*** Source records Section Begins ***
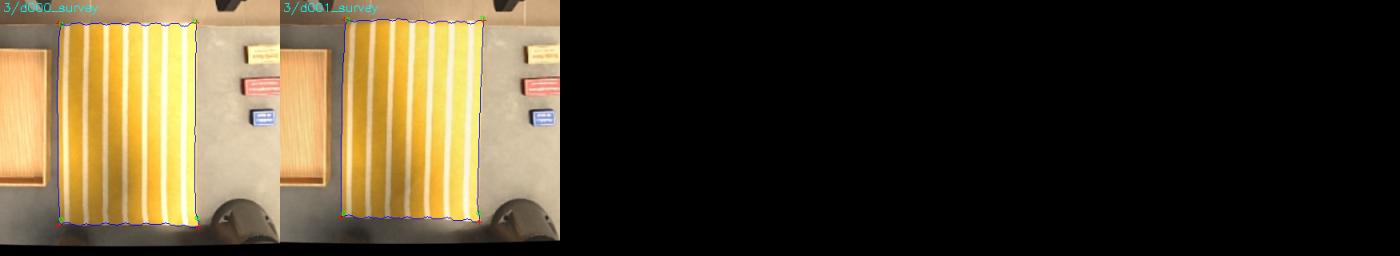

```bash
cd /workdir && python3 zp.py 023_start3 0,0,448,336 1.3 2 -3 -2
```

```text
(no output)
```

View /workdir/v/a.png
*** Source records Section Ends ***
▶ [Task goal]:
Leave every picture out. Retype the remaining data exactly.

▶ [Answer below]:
```bash
cd /workdir && python3 zp.py 023_start3 0,0,448,336 1.3 2 -3 -2
```

```text
(no output)
```

View /workdir/v/a.png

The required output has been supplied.